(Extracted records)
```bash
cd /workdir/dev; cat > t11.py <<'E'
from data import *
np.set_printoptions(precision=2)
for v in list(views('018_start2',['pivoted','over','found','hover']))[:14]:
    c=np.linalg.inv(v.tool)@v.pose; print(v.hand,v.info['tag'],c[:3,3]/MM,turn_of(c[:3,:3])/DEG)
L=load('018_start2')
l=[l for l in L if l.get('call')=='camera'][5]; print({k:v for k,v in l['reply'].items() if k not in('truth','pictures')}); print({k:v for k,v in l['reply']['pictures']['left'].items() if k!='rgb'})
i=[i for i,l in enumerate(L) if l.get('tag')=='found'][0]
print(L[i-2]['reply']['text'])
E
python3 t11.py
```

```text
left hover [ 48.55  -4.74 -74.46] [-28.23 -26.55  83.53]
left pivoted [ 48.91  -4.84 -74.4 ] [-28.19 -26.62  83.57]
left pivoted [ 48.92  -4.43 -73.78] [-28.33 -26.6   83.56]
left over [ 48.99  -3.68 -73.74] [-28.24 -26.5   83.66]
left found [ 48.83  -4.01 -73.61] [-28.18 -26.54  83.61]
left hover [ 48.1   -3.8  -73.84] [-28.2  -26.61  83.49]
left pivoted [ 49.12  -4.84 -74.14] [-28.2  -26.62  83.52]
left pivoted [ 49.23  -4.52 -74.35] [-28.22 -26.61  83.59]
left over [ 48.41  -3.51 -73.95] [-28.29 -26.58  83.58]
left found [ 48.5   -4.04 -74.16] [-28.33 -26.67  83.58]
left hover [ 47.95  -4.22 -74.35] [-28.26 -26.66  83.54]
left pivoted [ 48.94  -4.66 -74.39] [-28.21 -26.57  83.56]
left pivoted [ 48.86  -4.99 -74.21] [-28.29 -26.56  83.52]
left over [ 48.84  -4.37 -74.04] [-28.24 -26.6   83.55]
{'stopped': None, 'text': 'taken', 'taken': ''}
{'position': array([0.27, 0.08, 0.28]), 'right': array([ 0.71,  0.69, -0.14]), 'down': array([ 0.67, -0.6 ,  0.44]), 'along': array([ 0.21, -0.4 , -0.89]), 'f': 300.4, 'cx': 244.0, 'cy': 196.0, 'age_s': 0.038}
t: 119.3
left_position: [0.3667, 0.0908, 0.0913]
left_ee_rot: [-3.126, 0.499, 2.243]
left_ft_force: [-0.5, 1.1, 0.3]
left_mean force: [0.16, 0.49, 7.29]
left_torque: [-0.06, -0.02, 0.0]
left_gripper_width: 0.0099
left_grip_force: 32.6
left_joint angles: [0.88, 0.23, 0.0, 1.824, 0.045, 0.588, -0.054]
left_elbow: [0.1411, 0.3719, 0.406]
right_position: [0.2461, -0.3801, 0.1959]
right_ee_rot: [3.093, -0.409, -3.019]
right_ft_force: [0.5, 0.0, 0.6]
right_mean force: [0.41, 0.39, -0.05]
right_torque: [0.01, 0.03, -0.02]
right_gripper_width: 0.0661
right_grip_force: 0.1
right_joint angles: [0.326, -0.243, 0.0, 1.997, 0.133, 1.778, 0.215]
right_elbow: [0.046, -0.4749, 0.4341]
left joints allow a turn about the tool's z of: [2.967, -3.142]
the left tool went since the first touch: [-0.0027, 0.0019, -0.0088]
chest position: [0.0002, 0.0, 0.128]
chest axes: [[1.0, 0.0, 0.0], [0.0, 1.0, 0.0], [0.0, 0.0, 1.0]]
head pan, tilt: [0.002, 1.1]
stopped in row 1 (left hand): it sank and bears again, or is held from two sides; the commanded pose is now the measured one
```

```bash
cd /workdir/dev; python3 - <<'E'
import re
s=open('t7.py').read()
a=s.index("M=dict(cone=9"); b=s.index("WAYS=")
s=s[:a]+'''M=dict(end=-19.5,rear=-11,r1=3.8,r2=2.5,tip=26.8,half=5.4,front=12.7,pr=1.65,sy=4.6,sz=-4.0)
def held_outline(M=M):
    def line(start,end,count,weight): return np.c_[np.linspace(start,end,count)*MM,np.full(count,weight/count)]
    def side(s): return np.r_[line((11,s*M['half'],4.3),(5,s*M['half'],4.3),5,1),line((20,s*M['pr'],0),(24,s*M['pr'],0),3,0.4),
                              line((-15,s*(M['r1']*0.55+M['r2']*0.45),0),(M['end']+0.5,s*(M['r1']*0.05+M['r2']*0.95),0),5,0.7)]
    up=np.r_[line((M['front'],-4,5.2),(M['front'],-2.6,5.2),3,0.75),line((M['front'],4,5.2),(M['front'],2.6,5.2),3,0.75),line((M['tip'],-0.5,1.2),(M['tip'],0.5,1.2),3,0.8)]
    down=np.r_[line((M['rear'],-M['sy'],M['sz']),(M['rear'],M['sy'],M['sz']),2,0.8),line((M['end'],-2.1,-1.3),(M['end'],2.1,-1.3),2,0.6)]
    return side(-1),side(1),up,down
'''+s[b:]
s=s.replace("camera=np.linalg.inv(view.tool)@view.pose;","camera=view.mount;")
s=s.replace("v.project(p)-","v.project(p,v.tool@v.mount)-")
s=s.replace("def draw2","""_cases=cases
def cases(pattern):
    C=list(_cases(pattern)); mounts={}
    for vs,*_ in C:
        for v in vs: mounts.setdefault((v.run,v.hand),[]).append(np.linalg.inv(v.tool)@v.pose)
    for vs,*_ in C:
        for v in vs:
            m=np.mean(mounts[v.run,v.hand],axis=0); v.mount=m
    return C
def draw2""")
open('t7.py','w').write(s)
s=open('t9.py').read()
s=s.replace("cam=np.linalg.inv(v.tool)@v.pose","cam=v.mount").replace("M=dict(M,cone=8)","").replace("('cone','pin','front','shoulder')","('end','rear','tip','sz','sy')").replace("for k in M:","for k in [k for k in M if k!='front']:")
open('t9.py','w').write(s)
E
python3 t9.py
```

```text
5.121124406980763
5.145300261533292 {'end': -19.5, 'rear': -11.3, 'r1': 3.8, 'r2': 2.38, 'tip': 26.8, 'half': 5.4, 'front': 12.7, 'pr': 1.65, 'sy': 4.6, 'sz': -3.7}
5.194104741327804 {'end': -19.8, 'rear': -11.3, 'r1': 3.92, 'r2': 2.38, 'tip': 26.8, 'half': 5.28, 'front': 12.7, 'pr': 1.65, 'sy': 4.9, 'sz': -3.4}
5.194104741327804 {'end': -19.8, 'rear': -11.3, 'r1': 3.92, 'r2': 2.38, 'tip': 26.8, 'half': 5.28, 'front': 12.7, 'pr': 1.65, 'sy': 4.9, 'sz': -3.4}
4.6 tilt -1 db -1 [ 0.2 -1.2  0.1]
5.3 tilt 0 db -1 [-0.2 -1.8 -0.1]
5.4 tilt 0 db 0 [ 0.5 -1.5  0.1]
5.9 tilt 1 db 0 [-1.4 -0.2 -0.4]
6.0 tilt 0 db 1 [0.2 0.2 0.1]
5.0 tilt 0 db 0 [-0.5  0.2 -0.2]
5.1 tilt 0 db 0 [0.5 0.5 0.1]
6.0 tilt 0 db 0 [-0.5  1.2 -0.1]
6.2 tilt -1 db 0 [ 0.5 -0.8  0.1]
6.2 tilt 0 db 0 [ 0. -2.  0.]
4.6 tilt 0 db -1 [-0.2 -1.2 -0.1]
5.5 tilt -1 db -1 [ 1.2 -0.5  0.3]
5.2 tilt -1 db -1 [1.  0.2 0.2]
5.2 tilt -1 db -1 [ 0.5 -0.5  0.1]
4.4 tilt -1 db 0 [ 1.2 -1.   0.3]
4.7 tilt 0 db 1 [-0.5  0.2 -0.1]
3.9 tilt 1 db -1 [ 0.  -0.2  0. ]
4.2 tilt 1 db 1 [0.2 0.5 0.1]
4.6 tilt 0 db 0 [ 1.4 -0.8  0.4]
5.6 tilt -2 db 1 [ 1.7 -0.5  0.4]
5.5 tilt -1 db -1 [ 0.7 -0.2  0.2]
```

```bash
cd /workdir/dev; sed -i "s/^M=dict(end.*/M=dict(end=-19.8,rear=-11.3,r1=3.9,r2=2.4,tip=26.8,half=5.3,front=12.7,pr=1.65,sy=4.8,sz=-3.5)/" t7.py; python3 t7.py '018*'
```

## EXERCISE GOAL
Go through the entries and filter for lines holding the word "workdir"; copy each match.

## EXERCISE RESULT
cd /workdir/dev; cat > t11.py <<'E'
cd /workdir/dev; python3 - <<'E'
cd /workdir/dev; sed -i "s/^M=dict(end.*/M=dict(end=-19.8,rear=-11.3,r1=3.9,r2=2.4,tip=26.8,half=5.3,front=12.7,pr=1.65,sy=4.8,sz=-3.5)/" t7.py; python3 t7.py '018*'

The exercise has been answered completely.